Skatval laughed still, threw aside his sword. “Let him come, Videssian. Perhaps I can pound sense into his shaven head, if it will enter there in no other way.”
“Hold, holy sir,” Tzoumas told Kveldulf again, and waited for him to obey before turning back to Skatval. To the chief, he said, “Pick up your weapon, sir, for in the battle about to be joined, you will find Kveldulf well armed.”
“Well armed? With what?” Skatval jeered.
“With words,” Tzoumas answered. Skatval suddenly stopped smiling.
Kveldulf preached in a pasture, a clump of cow dung close by his sandals. From everything Skatval knew of Videssians, that in itself would have been plenty to put them off stride. But Kveldulf noticed no more than any of the chief’s smallholders might have. And too many of those smallholders to suit Skatval stood in the field to listen.
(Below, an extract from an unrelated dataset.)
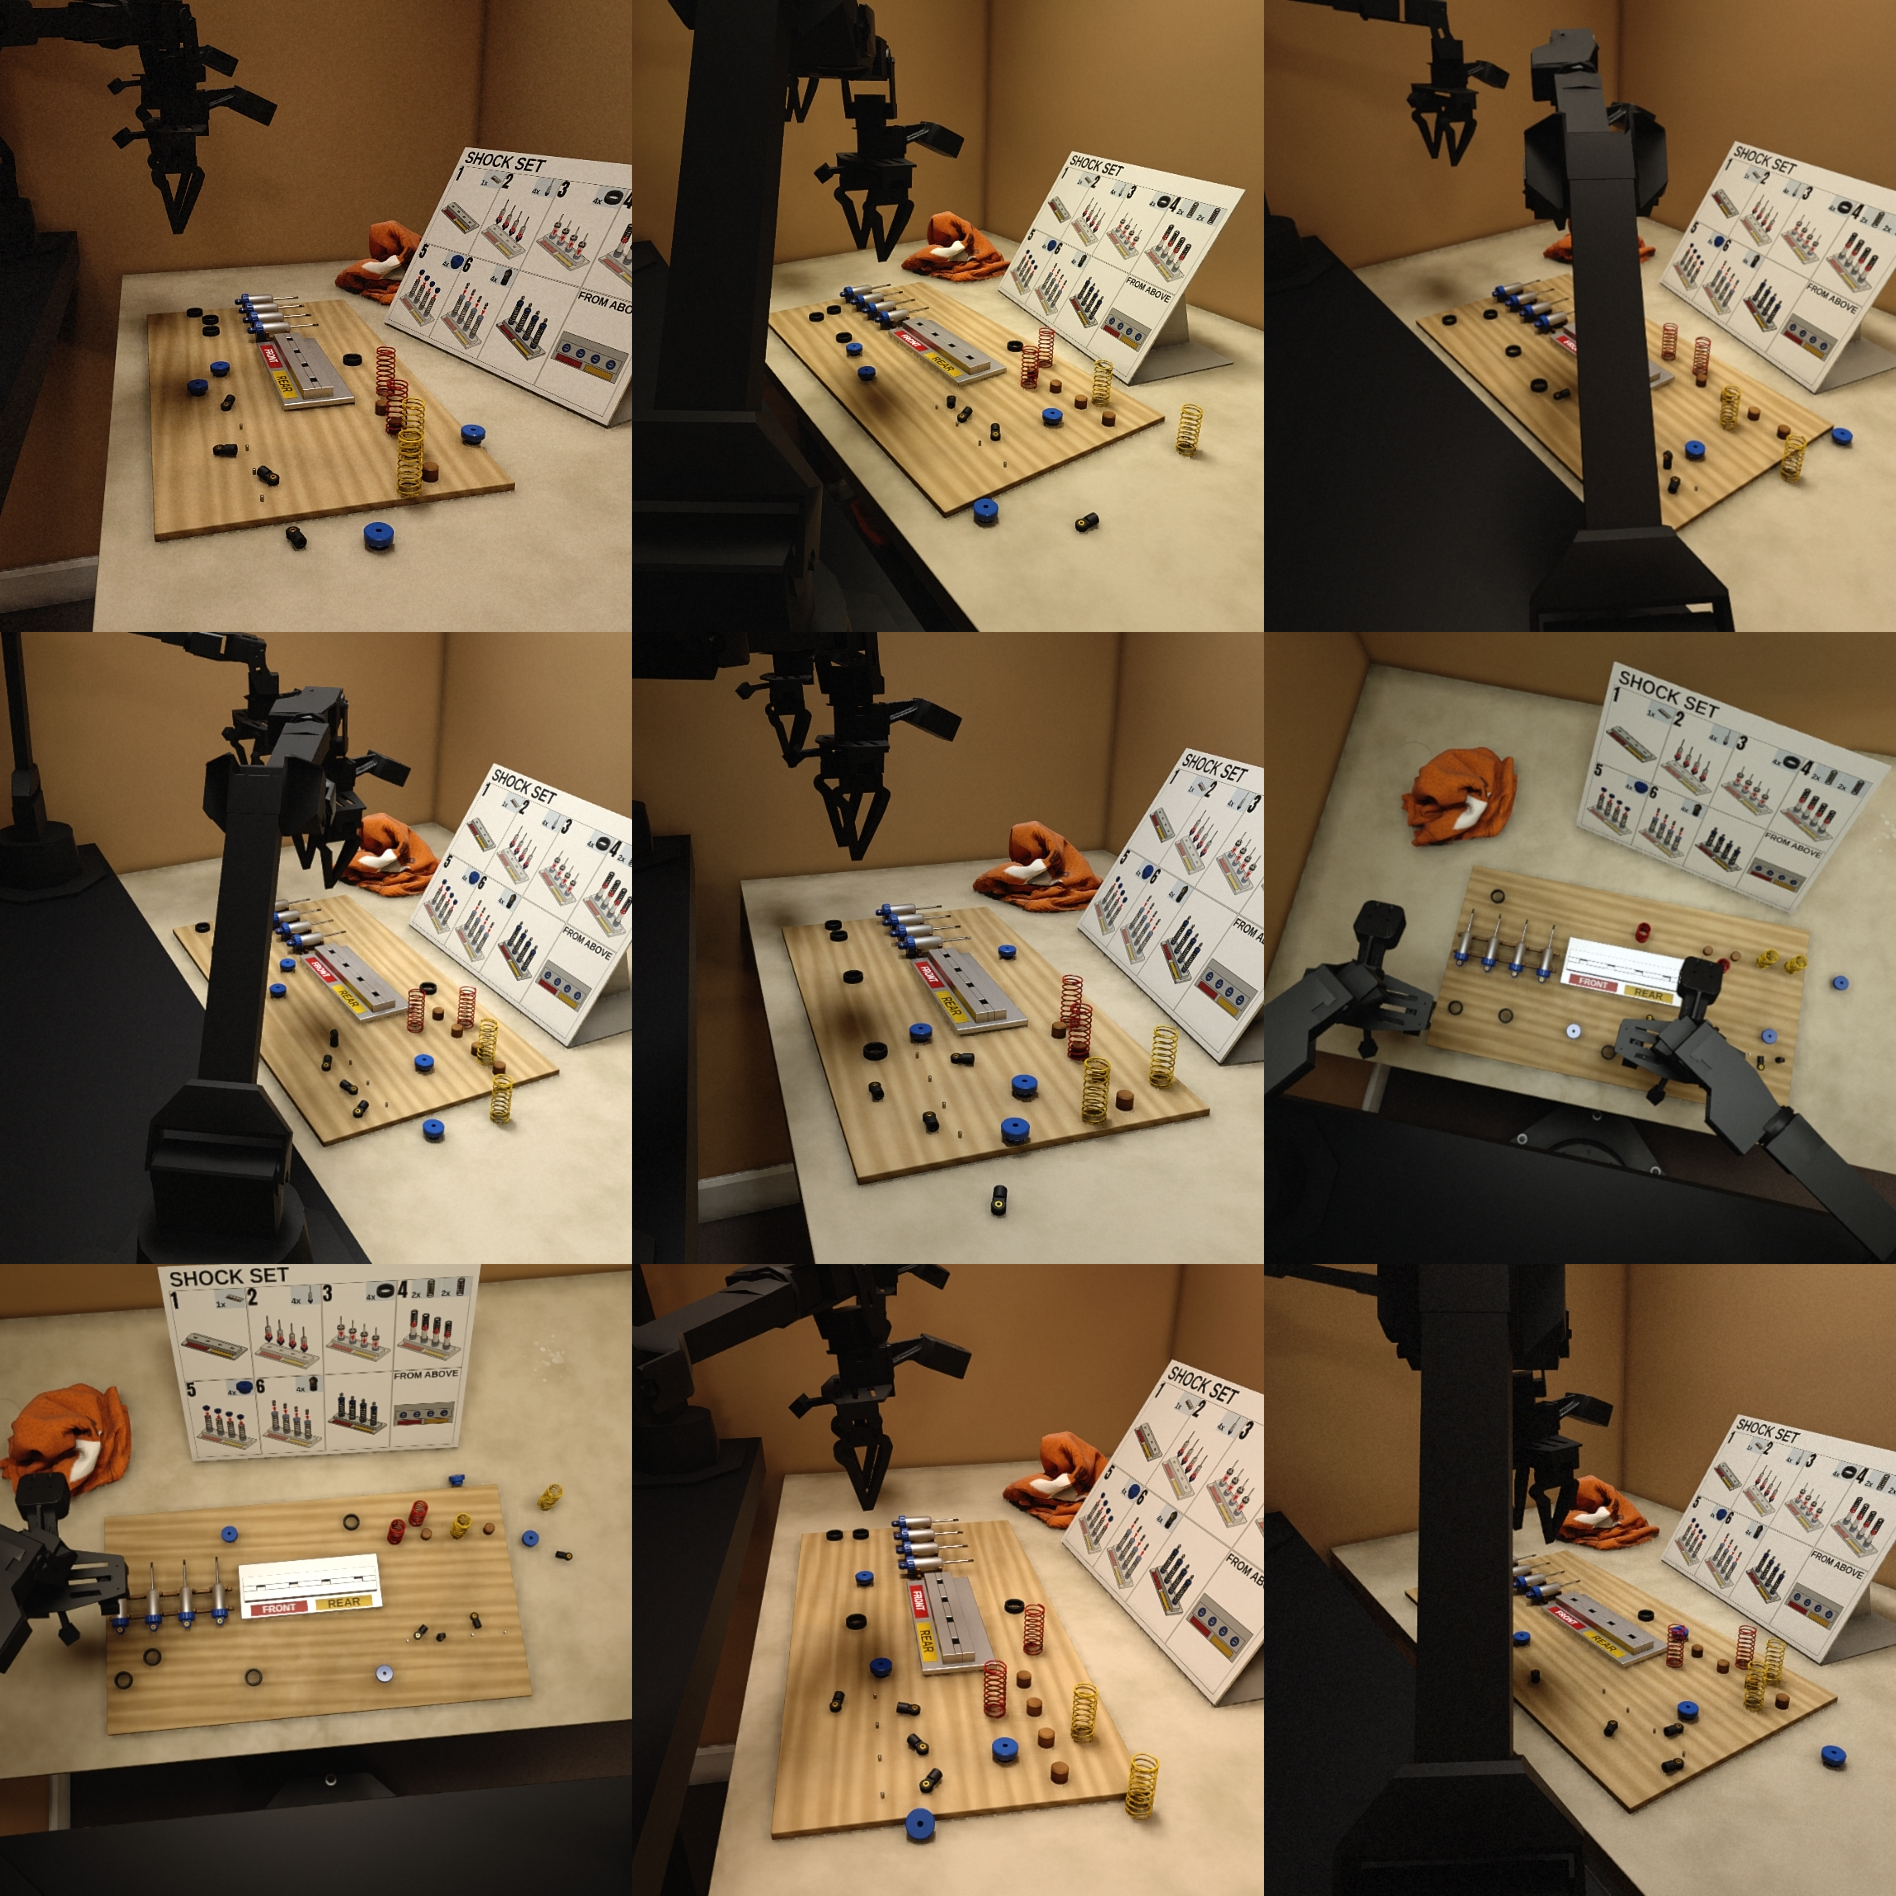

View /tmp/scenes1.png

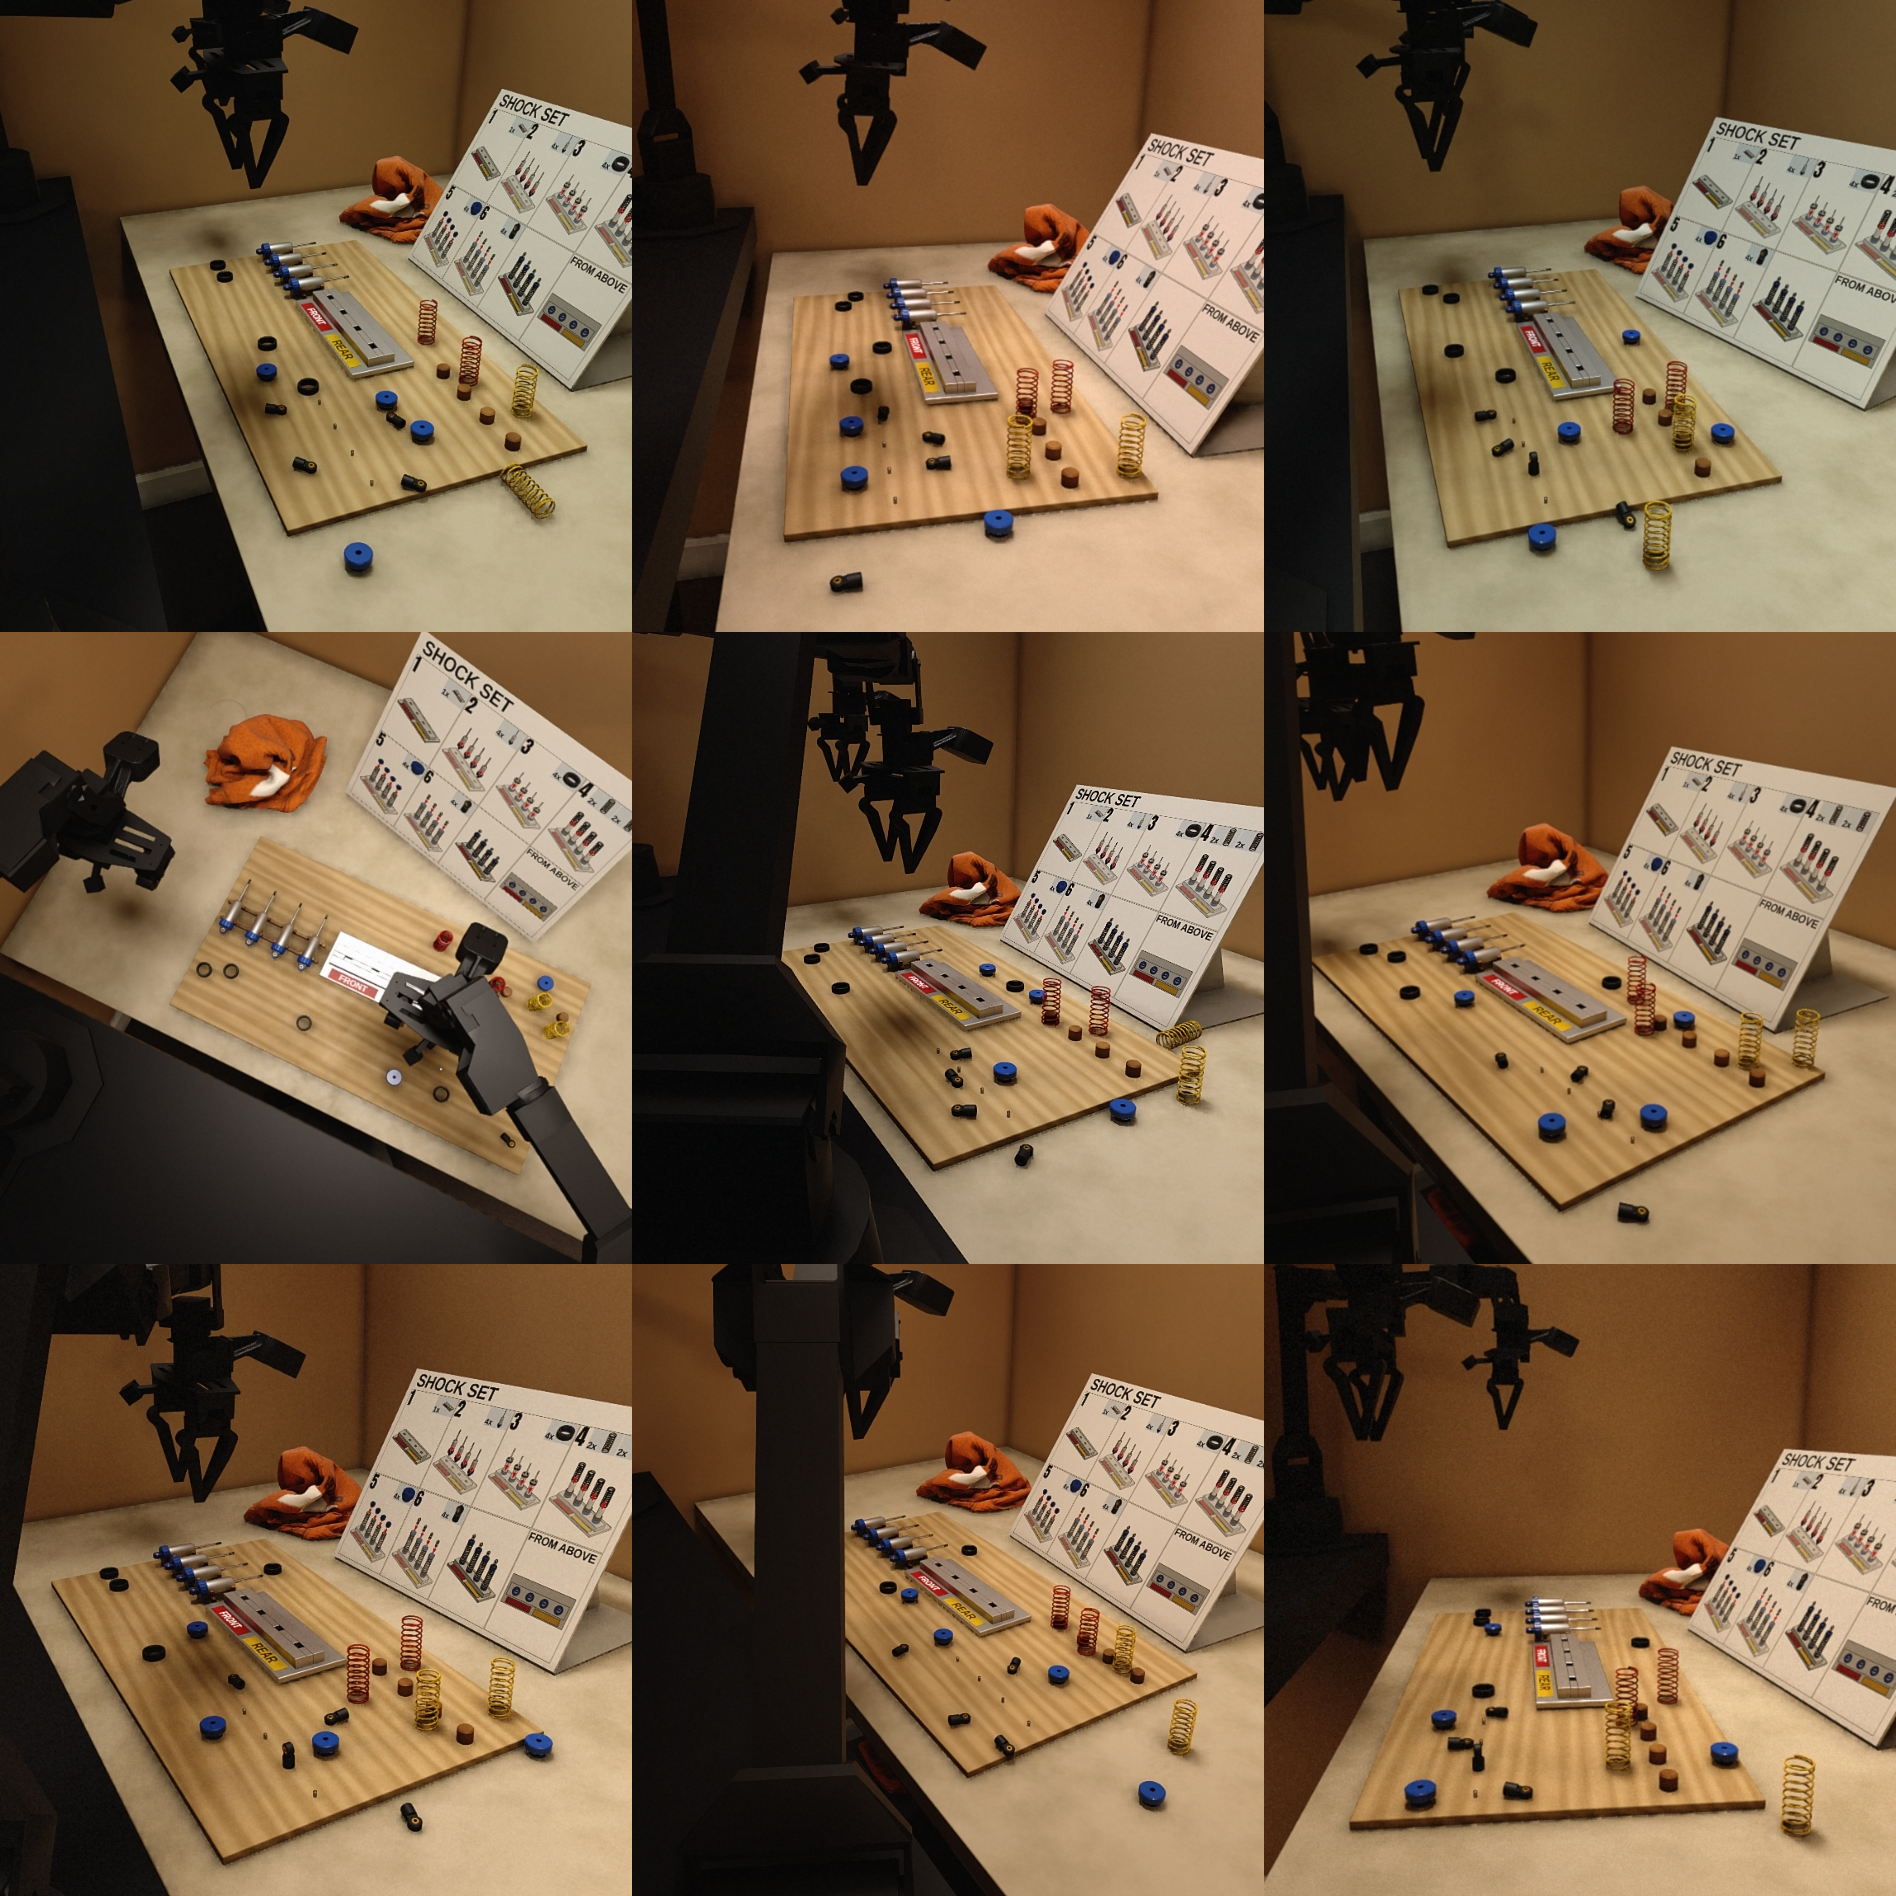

Skatval watched from the edge of the woods that lay by the pasture. He had called Kveldulf a woman for bearing an unadorned name. Now, as if in revenge for that taunt, women flocked to hear the Haloga unaccountably turned Videssian priest. When he thought to be so, Skatval was just enough. Much as he despised Kveldulf, he could not deny the blue-robe made a fine figure of a man, save for his naked skull. And even that, repulsive as it still seemed on the Videssian clerics, might be reckoned but an exotic novelty on a man who was in every other way a perfect northerner. By the sighs from the womenfolk, they reckoned it so, which only annoyed Skatval the more.
Among those womenfolk was his own daughter Skjaldvor; he saw her bright gold hair in the second row of the crowd around Kveldulf. He rumbled something discontented, down deep in his throat. If Skjaldvor took this southron nonsense seriously, how could he hope to rid himself of Kveldulf when the time came for that? He rumbled again. His daughter should have been wed two years ago, maybe three or four, but he’d indulged, indeed been flattered by, her wish to stay in his own longhouse. Now he wondered what sort of price he would have to pay for that indulgence.
He could all but hear his own stern, bloodthirsty gods laughing at him. They knew one always paid for being soft. He scowled. Would they willingly let themselves be supplanted, just for the sake of teaching him a lesson he already knew by heart? They might. Halogai who went after vengeance pursued it for its own sake, without counting coins to see if it was worth the cost.
The summer breeze, so mild as to befool a man who did not know better into thinking such fine days would last forever, blew Kveldulf’s words to Skatval’s ears. The priest had a fine, mellow voice, a man’s voice, and was no mean speaker: to northern directness he married a more sophisticated Videssian style, as if he were holding up ideas in his hands and examining them from all sides.